While the attack requires local access and specific conditions to trigger, it could be exploited to cause system instability or denial of service on workstation and server systems using affected GPU drivers.

Detection Methods for CVE-2025-71083

Indicators of Compromise

  • Unexpected kernel panics or oops messages referencing the DRM/TTM subsystem
  • Kernel log entries showing null pointer dereference in ttm_ prefixed functions
  • System crashes occurring during GPU error recovery or coredump generation
  • Increased frequency of GPU-related kernel errors followed by system reboots

Detection Strategies

  • Monitor kernel logs (dmesg, /var/log/kern.log) for null pointer dereference messages in DRM/TTM code paths
  • Implement kernel crash dump analysis to identify crashes originating from TTM buffer operations
  • Use kernel tracing tools (ftrace, eBPF) to monitor devcoredump invocations on systems with TTM-based GPU drivers
  • Deploy audit rules to track GPU driver error recovery events

Monitoring Recommendations

  • Configure kdump or similar crash collection mechanisms to capture kernel crashes for analysis
  • Enable kernel logging at appropriate verbosity levels for DRM subsystem messages
  • Implement automated alerting for repeated kernel crashes on systems with GPU workloads
  • Monitor system uptime metrics for anomalous reboot patterns on affected systems

How to Mitigate CVE-2025-71083

Immediate Actions Required

  • Update to a patched Linux kernel version that includes the fix for this vulnerability
  • Review kernel changelogs for your distribution to confirm the patch is included
  • Prioritize patching on systems running GPU-intensive workloads or multi-tenant environments
  • Consider temporarily disabling devcoredump functionality if patching is not immediately possible

Patch Information

The vulnerability has been addressed through multiple kernel commits across stable branches. The fix adds proper null pointer validation before accessing buffer object resources during devcoredump operations. When an evicted BO is encountered, the code now gracefully records ENODATA instead of attempting to read non-existent buffer contents.

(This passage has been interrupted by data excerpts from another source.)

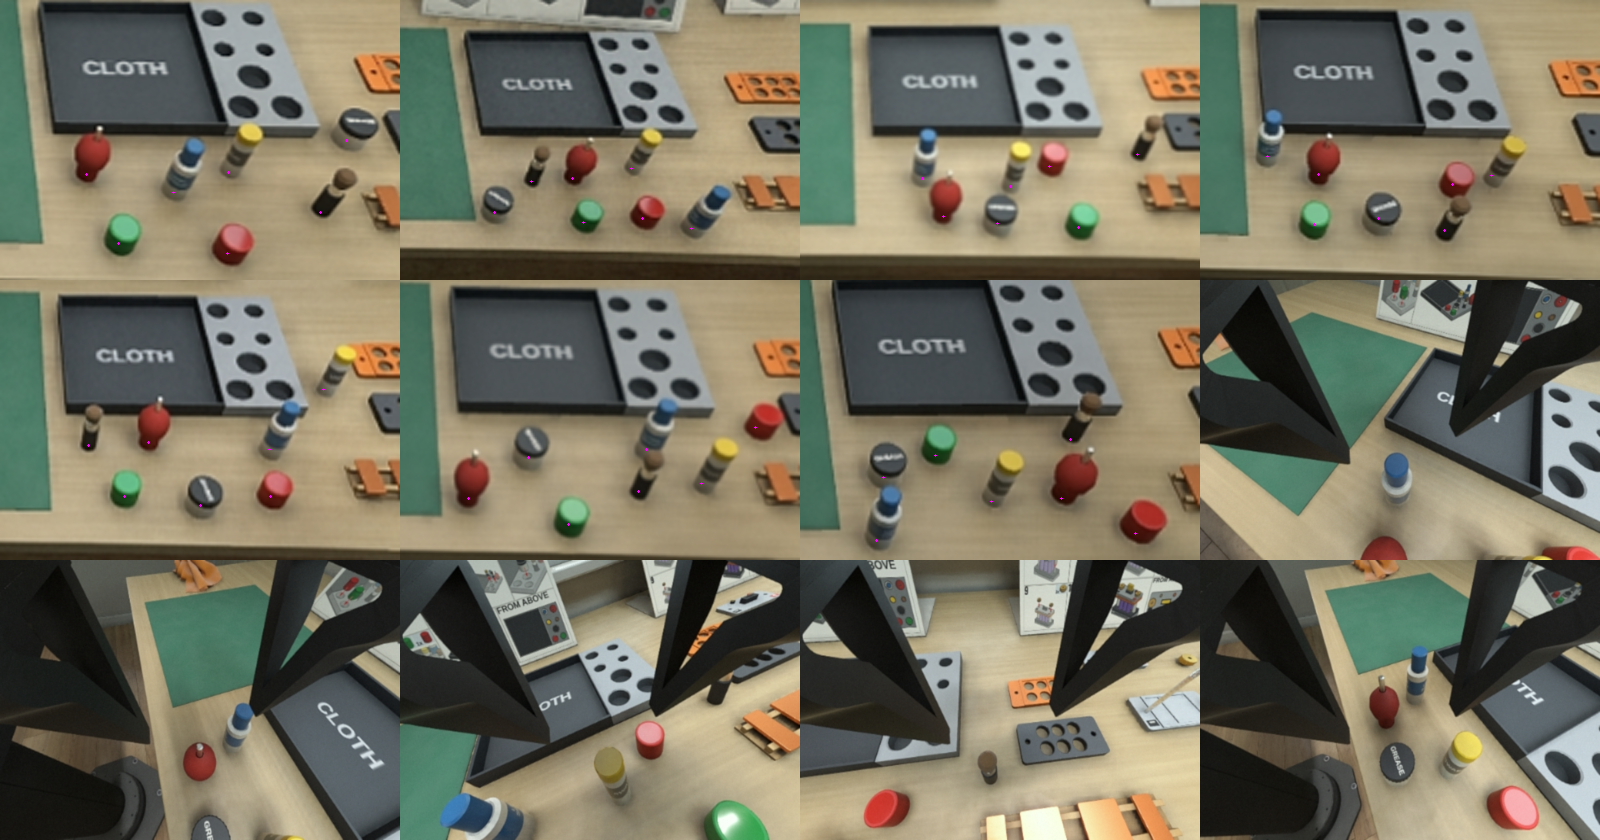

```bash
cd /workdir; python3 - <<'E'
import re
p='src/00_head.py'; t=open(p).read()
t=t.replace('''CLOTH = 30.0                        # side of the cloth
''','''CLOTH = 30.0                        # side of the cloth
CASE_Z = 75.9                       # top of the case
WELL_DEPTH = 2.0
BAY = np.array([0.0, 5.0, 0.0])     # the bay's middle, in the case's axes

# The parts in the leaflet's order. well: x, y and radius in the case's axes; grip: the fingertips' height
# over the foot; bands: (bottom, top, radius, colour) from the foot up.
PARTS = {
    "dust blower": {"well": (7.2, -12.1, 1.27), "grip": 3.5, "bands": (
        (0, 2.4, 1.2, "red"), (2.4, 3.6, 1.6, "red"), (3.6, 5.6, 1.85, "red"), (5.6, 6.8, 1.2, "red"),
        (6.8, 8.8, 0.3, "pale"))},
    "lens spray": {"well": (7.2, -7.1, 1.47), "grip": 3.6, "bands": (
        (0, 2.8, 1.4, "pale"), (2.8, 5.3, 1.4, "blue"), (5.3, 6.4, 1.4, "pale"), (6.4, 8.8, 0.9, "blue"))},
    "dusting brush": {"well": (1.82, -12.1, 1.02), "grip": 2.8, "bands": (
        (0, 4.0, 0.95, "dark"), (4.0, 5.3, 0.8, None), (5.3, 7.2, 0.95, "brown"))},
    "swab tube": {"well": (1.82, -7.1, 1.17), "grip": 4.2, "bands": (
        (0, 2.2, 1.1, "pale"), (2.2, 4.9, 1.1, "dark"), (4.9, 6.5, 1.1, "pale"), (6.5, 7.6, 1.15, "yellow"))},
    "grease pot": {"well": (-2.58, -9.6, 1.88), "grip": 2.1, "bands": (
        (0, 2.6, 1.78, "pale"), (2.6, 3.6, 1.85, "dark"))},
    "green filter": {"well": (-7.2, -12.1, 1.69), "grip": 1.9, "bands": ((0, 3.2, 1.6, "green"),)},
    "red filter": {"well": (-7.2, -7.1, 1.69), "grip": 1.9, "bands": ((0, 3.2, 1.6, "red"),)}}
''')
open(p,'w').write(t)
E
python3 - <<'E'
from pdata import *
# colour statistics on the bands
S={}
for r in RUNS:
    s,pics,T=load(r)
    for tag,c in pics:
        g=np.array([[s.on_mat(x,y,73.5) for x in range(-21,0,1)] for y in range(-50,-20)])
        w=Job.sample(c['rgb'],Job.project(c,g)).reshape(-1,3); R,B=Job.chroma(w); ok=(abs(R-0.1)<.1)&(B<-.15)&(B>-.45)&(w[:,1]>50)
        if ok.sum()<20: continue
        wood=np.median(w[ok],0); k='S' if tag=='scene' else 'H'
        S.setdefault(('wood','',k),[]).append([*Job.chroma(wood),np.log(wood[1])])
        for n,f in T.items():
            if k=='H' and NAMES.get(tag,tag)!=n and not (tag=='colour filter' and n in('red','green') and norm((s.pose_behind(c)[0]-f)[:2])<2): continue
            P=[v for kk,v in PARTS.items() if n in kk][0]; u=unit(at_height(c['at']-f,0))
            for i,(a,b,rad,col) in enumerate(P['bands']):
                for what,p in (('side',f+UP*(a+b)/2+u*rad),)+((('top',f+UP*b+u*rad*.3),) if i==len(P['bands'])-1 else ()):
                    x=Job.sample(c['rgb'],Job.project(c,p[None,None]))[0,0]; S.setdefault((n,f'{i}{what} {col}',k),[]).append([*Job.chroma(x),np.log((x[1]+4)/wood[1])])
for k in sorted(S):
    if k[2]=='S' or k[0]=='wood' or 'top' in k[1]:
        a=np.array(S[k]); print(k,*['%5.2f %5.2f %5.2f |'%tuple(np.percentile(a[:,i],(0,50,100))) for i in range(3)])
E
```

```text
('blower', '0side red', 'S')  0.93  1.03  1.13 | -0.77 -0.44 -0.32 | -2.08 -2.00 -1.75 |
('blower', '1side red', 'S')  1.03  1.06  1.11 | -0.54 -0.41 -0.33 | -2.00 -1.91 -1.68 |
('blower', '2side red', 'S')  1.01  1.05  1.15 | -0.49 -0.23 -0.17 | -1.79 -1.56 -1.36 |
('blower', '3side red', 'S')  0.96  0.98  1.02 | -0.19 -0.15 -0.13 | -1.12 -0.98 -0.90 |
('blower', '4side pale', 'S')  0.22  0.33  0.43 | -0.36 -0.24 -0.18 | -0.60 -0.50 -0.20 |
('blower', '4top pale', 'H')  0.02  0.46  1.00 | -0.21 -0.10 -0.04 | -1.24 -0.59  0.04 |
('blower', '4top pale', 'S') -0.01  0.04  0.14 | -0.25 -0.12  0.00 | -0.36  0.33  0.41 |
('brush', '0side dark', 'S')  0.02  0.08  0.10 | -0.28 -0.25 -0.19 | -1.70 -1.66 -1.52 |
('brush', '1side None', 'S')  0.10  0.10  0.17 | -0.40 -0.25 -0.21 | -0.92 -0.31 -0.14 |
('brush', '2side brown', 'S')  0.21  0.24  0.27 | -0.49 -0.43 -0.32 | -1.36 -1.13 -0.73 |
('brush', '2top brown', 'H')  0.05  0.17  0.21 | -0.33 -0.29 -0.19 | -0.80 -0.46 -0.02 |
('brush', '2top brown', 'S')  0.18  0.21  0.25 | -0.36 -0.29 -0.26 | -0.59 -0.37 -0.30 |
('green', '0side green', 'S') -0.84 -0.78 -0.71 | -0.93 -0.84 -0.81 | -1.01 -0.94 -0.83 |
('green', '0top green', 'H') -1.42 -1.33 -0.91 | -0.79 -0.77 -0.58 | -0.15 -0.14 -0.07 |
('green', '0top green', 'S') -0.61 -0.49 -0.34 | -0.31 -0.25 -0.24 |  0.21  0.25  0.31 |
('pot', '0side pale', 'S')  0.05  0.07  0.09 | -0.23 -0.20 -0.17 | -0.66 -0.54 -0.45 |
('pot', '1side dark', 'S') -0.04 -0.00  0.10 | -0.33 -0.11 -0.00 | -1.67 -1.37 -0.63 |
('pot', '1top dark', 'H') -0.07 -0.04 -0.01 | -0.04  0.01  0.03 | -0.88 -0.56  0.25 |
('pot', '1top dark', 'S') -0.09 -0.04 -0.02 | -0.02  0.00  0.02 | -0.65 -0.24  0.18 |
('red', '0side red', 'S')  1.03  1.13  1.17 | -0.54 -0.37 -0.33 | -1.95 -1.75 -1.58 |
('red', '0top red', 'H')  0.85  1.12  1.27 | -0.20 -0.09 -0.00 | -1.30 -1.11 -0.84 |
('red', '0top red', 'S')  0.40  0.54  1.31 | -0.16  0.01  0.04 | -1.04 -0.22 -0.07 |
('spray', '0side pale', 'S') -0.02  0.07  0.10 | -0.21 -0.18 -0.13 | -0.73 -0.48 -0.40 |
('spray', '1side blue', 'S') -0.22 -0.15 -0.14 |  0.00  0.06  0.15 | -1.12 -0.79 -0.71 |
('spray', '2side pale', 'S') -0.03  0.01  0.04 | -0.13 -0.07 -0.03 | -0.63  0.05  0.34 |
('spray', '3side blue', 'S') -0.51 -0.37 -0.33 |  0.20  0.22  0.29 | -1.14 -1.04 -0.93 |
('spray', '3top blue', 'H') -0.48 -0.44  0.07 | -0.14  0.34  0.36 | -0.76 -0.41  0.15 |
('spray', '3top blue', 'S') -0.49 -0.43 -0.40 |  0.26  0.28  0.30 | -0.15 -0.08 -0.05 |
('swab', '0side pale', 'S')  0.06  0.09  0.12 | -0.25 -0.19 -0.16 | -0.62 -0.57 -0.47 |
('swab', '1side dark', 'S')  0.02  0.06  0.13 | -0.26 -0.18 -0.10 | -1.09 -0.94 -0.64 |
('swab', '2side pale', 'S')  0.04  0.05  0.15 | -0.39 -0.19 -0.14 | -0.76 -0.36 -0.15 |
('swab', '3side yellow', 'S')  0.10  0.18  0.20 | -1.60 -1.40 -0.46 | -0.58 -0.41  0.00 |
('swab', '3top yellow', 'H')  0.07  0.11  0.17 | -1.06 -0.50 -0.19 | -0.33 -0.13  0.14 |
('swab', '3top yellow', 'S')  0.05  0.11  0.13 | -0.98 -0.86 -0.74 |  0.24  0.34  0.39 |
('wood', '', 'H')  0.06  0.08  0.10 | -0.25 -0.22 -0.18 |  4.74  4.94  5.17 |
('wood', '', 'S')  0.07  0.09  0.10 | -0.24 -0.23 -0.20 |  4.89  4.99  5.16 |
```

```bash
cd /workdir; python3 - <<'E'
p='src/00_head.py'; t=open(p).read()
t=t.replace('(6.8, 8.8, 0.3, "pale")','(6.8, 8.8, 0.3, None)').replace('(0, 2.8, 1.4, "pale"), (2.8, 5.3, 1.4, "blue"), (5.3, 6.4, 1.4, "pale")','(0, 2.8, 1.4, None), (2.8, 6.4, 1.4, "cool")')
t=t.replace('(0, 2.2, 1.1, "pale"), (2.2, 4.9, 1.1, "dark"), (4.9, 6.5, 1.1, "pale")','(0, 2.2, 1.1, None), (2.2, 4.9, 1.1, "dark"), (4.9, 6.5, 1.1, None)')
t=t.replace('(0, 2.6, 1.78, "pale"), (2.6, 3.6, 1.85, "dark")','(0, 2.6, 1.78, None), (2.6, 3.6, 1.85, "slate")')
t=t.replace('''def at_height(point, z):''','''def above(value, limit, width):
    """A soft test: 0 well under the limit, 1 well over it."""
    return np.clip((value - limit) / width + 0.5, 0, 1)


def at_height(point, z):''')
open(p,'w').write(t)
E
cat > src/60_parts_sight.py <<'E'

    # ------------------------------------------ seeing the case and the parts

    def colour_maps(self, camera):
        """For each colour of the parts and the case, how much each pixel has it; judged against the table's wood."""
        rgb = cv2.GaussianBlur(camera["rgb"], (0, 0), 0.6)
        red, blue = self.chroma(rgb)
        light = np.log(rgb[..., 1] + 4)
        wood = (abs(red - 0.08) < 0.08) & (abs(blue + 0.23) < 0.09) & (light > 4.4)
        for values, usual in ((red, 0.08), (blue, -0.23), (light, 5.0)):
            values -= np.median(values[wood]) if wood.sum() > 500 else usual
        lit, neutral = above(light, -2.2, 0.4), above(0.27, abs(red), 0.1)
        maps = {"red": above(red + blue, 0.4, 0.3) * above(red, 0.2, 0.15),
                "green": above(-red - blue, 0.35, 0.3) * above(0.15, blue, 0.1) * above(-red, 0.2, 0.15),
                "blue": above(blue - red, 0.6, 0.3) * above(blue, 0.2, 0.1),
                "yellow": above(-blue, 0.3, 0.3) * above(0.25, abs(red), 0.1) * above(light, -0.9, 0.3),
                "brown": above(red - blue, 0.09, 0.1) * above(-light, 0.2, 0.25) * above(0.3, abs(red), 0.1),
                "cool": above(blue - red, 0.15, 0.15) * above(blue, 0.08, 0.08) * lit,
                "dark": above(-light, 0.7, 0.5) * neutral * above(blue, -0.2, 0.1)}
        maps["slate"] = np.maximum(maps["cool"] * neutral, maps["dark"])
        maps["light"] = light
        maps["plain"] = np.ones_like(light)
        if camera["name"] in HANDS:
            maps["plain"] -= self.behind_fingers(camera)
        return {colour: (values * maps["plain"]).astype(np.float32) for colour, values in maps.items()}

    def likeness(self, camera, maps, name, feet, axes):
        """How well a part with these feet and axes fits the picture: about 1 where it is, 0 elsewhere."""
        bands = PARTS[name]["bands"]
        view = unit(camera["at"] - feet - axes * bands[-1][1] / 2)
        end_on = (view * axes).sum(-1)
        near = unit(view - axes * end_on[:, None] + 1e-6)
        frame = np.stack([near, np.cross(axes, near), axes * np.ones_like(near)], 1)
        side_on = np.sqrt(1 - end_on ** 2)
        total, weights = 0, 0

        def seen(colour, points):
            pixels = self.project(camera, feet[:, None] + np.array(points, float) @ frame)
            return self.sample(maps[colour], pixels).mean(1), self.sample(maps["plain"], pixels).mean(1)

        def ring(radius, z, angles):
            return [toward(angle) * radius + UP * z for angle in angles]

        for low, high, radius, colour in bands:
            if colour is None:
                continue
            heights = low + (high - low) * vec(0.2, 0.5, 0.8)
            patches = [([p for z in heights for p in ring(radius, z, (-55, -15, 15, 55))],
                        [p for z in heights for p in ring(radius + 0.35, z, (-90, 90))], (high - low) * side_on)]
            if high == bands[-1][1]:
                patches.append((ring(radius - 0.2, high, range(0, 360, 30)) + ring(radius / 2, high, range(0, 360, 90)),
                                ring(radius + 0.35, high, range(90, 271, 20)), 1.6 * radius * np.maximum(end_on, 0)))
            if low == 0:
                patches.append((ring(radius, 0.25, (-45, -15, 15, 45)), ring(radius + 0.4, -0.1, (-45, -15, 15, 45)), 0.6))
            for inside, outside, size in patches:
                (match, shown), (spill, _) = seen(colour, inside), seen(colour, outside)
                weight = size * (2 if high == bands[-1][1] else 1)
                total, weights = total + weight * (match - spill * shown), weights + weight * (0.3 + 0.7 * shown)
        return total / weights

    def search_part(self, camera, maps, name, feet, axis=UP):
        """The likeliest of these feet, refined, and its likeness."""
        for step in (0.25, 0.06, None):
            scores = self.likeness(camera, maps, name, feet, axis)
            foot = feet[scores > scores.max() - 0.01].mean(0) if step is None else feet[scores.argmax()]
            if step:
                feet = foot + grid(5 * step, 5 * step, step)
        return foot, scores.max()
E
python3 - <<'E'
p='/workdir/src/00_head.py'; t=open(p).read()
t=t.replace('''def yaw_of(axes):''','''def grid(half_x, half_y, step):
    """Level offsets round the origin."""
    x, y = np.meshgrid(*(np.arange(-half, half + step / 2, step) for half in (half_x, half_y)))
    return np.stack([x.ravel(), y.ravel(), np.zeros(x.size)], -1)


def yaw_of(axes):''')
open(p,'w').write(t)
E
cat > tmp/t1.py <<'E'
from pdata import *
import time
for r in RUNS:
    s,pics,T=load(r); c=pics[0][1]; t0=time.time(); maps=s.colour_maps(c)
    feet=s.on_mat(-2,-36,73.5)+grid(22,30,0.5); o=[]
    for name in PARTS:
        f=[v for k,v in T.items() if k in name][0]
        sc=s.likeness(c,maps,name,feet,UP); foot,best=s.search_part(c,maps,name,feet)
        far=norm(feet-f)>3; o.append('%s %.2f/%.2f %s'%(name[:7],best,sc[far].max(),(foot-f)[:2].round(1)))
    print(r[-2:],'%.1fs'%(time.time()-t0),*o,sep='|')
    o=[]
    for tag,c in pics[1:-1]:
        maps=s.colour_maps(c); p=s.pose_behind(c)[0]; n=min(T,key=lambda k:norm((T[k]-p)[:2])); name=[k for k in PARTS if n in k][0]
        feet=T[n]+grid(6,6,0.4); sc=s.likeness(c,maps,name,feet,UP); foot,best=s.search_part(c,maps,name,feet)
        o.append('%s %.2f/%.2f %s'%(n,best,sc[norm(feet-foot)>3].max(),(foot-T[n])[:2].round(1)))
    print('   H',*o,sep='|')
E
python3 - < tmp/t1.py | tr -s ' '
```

Relevant kernel patches are available at:

Workarounds

  • Disable GPU coredump functionality if not required by adding appropriate kernel module parameters
  • Implement resource limits on GPU memory usage to reduce eviction frequency
  • Consider using kernel live patching solutions if immediate reboots are not feasible
  • On non-critical systems, monitor and restart services rather than applying workarounds if patches can be deployed quickly
bash
# Configuration example
# Temporarily disable GPU devcoredump (if supported by your driver)
# Check your specific GPU driver documentation for exact parameters

# For AMD GPU (amdgpu driver), you can disable GPU recovery which triggers coredumps
echo "options amdgpu gpu_recovery=0" >> /etc/modprobe.d/amdgpu.conf

# Rebuild initramfs after modprobe changes
update-initramfs -u

# Verify kernel version after patching
uname -r

Disclaimer: This content was generated using AI. While we strive for accuracy, please verify critical information with official sources.